遅行効果により、当初予想されたよりも高いレベルのインフレが見られるだろう。量的緩和によってインフレ期待が高まる一方で実質利回りが低下すれば、名目PERはまだ拡大するかもしれないが、実質リターンは低下するだろう。
合理的な予想としては、1999年後半や2010年から2011年に似たような流動性の強力な後押しがあり、過剰なリスクのために最終的には引き締めを余儀なくされるだろう。バブル崩壊前の流動性乱高下の局面、つまりインフレ抑制のために引き締めが十分となる転換点前夜は、古典的な理想的な売り時である。
今回はFRBが緩和を通じてバブルを煽ったため、状況が異なる。
オペレーションの仕組みは私が説明した通りだと思うが、今回のQEが実施される環境は過去とは大きく異なる。-今回の金融緩和は、不況ではなくバブルの中で実施される。具体的には、過去にQEが実施されたときは、
資産評価は低迷しており、価格は低いか、過大評価されていなかった。
経済が縮小しているか、極めて低迷している。
インフレ率は低いか低下傾向にある。
債務と流動性の問題は深刻で、信用スプレッドは拡大している。
量的緩和は本質的に「不況に刺激を注入する」ことなのだ。
そして現在の状況は正反対である。

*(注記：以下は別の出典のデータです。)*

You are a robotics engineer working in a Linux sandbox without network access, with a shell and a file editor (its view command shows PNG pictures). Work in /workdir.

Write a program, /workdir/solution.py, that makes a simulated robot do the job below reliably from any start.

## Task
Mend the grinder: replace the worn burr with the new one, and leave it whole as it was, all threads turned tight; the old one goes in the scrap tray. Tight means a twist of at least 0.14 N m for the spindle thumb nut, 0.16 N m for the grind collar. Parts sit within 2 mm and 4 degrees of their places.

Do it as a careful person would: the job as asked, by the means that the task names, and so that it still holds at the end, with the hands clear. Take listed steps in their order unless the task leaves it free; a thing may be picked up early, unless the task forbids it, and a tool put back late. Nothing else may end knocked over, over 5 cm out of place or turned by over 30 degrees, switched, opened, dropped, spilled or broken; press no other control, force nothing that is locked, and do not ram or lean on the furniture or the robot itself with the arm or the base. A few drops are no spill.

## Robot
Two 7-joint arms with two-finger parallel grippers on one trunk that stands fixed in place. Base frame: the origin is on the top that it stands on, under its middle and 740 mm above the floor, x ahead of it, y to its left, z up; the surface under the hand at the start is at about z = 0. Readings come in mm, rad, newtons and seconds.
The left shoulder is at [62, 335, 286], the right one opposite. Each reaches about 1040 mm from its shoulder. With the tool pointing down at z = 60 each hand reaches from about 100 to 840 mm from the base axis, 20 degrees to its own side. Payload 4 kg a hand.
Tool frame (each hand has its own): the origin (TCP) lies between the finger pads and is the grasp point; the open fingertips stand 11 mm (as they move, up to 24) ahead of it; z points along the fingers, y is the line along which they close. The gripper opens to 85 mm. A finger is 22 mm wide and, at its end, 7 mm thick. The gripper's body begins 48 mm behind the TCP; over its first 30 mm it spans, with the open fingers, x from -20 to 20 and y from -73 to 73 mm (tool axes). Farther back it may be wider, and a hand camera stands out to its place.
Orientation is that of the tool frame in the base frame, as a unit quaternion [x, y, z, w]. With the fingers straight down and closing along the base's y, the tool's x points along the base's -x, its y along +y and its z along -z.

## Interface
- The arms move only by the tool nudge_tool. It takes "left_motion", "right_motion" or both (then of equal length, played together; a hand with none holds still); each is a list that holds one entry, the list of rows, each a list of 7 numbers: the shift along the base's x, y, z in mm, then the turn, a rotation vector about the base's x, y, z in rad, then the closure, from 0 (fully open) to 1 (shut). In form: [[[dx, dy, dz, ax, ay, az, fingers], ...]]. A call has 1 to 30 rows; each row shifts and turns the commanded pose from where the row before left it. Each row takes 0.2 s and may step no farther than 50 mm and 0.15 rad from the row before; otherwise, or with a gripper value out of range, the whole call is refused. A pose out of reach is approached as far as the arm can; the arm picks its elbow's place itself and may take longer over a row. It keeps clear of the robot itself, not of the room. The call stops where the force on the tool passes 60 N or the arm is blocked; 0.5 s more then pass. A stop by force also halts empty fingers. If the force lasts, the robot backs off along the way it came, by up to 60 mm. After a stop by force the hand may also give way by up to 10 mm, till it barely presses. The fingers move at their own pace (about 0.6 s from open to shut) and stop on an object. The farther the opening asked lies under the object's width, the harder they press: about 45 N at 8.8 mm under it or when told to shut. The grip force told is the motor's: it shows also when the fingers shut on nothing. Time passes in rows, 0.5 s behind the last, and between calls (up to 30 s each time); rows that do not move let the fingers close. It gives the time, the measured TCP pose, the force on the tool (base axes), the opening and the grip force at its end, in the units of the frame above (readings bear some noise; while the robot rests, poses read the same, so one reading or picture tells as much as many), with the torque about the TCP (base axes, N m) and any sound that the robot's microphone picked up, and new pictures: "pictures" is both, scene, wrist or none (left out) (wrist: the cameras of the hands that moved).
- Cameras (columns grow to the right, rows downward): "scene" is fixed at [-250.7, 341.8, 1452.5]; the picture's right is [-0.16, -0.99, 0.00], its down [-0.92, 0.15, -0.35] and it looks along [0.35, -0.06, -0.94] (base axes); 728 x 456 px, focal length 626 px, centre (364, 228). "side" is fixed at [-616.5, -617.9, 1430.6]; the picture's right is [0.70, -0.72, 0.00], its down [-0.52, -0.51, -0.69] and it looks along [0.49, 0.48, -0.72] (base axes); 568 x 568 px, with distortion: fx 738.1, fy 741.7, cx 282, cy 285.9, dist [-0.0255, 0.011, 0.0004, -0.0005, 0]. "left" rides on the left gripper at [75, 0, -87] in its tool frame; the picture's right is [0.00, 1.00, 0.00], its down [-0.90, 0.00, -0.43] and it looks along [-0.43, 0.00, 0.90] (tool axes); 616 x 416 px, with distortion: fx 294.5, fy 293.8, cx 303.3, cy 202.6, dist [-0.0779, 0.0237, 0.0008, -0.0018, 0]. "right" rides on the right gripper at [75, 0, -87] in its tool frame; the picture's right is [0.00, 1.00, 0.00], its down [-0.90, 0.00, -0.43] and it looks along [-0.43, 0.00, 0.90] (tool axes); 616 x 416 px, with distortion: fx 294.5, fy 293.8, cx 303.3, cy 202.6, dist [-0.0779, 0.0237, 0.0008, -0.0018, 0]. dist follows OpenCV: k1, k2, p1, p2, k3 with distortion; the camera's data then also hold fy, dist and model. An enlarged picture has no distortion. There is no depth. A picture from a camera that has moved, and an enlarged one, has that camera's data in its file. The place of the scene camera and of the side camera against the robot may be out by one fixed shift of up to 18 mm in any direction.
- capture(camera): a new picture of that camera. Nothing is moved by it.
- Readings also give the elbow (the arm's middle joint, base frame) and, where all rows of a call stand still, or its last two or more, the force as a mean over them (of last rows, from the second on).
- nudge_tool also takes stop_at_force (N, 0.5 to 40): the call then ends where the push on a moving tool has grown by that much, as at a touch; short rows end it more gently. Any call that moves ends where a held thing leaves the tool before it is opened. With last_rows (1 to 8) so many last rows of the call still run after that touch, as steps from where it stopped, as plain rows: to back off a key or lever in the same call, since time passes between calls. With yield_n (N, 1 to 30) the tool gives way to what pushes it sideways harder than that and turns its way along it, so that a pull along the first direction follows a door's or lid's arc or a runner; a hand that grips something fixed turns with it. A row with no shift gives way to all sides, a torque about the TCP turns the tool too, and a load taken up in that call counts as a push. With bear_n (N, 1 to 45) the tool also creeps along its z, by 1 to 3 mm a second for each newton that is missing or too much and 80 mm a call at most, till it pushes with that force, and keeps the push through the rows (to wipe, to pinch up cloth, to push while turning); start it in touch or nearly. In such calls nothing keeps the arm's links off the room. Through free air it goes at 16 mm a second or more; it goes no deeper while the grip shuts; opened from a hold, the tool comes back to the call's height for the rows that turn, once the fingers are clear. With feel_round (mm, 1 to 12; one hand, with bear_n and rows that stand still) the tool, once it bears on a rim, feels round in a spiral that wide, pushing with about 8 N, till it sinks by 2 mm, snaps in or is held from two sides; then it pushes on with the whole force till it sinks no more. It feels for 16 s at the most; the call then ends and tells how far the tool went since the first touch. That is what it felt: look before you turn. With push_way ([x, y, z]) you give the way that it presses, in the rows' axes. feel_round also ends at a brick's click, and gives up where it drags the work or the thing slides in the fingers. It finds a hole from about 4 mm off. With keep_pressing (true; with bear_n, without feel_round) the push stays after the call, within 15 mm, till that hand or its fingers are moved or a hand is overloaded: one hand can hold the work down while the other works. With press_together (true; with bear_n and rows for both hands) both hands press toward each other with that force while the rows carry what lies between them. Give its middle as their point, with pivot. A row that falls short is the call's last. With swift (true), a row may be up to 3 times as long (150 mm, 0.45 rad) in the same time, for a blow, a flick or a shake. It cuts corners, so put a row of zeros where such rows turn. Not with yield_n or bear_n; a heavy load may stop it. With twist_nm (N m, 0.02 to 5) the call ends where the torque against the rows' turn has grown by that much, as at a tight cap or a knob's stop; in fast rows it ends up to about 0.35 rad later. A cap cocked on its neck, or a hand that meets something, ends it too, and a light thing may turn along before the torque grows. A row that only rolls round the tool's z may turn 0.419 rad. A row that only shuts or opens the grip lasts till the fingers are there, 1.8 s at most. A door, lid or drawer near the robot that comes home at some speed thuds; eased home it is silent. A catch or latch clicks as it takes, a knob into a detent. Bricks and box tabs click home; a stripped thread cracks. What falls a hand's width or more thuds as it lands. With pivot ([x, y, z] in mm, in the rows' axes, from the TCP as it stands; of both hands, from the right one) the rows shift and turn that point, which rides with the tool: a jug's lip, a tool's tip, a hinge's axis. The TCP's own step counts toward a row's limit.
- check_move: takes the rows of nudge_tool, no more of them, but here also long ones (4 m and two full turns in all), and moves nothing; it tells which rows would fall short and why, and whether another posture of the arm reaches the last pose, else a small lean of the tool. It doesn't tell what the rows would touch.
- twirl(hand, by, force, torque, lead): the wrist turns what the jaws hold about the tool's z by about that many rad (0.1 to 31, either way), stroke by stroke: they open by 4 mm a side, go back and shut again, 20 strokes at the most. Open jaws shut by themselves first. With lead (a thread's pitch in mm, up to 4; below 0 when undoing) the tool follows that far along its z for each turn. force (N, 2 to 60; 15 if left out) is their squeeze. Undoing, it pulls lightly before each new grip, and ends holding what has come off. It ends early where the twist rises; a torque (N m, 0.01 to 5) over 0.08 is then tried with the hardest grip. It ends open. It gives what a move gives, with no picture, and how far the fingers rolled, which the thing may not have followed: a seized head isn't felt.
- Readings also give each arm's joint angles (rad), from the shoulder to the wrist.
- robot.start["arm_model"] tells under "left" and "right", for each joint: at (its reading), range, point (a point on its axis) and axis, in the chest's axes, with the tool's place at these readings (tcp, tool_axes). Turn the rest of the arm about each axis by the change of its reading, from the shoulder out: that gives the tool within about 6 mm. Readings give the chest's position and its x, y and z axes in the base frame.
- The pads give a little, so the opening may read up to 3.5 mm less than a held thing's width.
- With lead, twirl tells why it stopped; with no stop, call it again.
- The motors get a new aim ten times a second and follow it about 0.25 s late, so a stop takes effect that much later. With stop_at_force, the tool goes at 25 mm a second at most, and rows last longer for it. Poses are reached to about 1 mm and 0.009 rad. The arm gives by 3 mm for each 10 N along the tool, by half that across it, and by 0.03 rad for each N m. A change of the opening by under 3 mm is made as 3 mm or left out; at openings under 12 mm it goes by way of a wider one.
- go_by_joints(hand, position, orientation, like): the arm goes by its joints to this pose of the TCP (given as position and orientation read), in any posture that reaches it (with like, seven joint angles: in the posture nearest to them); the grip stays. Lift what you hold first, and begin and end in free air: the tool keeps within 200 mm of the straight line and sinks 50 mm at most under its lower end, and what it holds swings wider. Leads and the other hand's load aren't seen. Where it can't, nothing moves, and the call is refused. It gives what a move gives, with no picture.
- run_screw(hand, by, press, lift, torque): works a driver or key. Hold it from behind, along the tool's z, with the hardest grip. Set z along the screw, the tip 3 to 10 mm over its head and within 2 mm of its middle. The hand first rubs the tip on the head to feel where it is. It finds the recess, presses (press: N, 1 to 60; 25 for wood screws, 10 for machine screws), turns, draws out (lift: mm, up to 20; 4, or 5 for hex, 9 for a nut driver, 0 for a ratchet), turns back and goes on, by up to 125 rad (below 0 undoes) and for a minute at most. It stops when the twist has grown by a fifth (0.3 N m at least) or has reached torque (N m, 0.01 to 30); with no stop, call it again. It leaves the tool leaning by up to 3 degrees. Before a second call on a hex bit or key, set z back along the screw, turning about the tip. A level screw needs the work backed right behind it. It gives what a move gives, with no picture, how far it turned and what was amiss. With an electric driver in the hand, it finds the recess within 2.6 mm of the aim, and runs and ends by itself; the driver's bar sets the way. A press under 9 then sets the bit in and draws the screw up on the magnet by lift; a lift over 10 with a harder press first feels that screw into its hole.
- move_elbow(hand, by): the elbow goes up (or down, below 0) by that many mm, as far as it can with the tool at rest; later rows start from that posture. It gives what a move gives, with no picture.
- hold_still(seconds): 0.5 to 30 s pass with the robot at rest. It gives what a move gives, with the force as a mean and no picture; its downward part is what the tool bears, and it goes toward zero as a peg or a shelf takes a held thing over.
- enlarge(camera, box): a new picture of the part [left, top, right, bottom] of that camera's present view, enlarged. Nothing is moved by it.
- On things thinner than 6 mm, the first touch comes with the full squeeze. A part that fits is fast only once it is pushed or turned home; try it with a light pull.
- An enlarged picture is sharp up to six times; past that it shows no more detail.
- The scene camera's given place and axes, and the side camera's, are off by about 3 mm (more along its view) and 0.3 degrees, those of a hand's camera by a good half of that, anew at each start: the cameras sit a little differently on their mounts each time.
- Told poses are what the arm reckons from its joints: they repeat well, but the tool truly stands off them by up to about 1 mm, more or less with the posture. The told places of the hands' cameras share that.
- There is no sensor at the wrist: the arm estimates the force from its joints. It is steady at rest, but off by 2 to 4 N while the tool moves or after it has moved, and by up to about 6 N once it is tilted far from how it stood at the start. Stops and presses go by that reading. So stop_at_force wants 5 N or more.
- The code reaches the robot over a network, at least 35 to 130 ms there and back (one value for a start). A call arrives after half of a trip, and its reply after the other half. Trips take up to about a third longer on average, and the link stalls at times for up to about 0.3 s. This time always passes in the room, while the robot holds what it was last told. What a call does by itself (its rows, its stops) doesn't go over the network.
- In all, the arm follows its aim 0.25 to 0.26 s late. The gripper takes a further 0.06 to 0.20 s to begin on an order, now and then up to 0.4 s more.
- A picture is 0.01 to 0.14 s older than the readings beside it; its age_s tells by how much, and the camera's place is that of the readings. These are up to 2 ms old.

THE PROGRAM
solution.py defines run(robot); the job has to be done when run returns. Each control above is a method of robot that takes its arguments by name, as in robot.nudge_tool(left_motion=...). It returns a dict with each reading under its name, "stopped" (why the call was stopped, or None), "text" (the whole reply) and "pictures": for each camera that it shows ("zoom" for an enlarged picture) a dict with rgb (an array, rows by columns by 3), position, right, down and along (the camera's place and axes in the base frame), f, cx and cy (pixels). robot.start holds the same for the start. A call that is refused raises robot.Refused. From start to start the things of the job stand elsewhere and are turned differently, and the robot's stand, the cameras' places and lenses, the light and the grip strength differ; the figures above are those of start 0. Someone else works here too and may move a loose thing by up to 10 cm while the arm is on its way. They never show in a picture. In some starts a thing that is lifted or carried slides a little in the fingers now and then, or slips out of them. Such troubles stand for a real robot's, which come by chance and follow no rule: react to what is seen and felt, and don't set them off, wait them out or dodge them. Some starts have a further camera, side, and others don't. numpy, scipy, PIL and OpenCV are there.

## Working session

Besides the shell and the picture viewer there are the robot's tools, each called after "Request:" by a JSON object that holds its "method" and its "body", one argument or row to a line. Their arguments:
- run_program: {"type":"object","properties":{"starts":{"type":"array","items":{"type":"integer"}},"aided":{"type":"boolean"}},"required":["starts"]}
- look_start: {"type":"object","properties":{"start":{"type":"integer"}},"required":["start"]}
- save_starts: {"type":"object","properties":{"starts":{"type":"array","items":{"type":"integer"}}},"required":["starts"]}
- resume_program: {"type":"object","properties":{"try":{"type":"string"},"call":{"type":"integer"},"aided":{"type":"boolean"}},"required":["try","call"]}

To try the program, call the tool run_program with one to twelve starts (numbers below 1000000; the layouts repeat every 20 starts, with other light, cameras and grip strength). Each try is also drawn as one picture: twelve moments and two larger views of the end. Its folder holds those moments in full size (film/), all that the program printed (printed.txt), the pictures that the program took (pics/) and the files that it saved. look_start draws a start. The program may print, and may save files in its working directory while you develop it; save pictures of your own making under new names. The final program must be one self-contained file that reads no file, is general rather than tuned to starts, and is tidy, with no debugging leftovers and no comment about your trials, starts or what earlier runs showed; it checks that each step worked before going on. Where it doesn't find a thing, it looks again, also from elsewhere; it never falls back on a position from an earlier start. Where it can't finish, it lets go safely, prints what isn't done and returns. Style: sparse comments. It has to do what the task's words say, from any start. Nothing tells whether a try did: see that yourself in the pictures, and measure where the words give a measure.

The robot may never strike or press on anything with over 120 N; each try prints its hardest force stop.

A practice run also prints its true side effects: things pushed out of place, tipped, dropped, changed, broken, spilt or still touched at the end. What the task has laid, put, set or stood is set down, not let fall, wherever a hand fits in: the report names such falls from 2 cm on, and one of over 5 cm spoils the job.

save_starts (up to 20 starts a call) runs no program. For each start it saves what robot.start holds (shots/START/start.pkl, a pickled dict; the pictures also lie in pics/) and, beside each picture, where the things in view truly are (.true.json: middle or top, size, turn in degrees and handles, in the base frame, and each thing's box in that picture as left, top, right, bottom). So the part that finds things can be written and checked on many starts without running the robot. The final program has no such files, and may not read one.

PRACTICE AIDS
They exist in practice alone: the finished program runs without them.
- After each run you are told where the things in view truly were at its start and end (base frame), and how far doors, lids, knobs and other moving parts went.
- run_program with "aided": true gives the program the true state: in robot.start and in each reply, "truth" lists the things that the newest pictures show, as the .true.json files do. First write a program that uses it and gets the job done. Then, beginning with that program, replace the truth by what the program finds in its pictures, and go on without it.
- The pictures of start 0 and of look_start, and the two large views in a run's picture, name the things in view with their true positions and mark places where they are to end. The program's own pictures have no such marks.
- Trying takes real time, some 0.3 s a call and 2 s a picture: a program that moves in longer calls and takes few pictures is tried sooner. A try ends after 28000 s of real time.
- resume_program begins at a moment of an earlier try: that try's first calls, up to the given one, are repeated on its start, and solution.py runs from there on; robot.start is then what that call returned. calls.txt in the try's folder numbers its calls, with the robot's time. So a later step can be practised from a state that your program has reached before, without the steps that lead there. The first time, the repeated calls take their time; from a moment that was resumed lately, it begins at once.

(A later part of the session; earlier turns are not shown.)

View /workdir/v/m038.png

span leaf="">資産評価は高く、上昇を続けている。例えば、S&P500の利回りは4.4%だが、10年国債の名目利回りはわずか4%、実質利回りは約1.8%であるため、株式のリスクプレミアムは約0.3%と低い。
経済のファンダメンタルズは比較的強い(過去1年間の実質成長率は平均2%、失業率はわずか4.3%)。.
インフレ率は、目標をわずかに上回り(~3%)、成長率は、平均4.3%である。一方、グローバリゼーションと関税コストの逆転から生じる非効率が物価を押し上げ続けている。
信用と流動性は豊富で、信用スプレッドは歴史的な低水準に近い。
つまり、現在の量的緩和は実際には「バブルに刺激を注入している」のだ。

つまり、今回の量的緩和は「不況への刺激注入」ではなく「バブルへの刺激注入」なのだ。
このメカニズムが通常、株式、債券、金にどのような影響を与えるかを見てみよう。
現在、政府の財政政策は非常に刺激的であるため、(巨額の債務残高と巨額の赤字は、特に、特に、比較的長期的には、国債の大量発行によってカバーされているため)(膨大な債務残高と膨大な赤字は、特に比較的短期の国債の大量発行によって賄われているため)、量的緩和は民間システムを再び流動化させるだけでなく、政府債務を実際にマネタイズする。これは現在の状況を異なるものにしており、より危険でインフレに見える。これは、経済成長、特にAIの成長に対する大胆で危険な大博打のように見える。極めて緩い財政、金融、規制政策によって賄われており、適切に対応するためには注意深く見守る必要がある。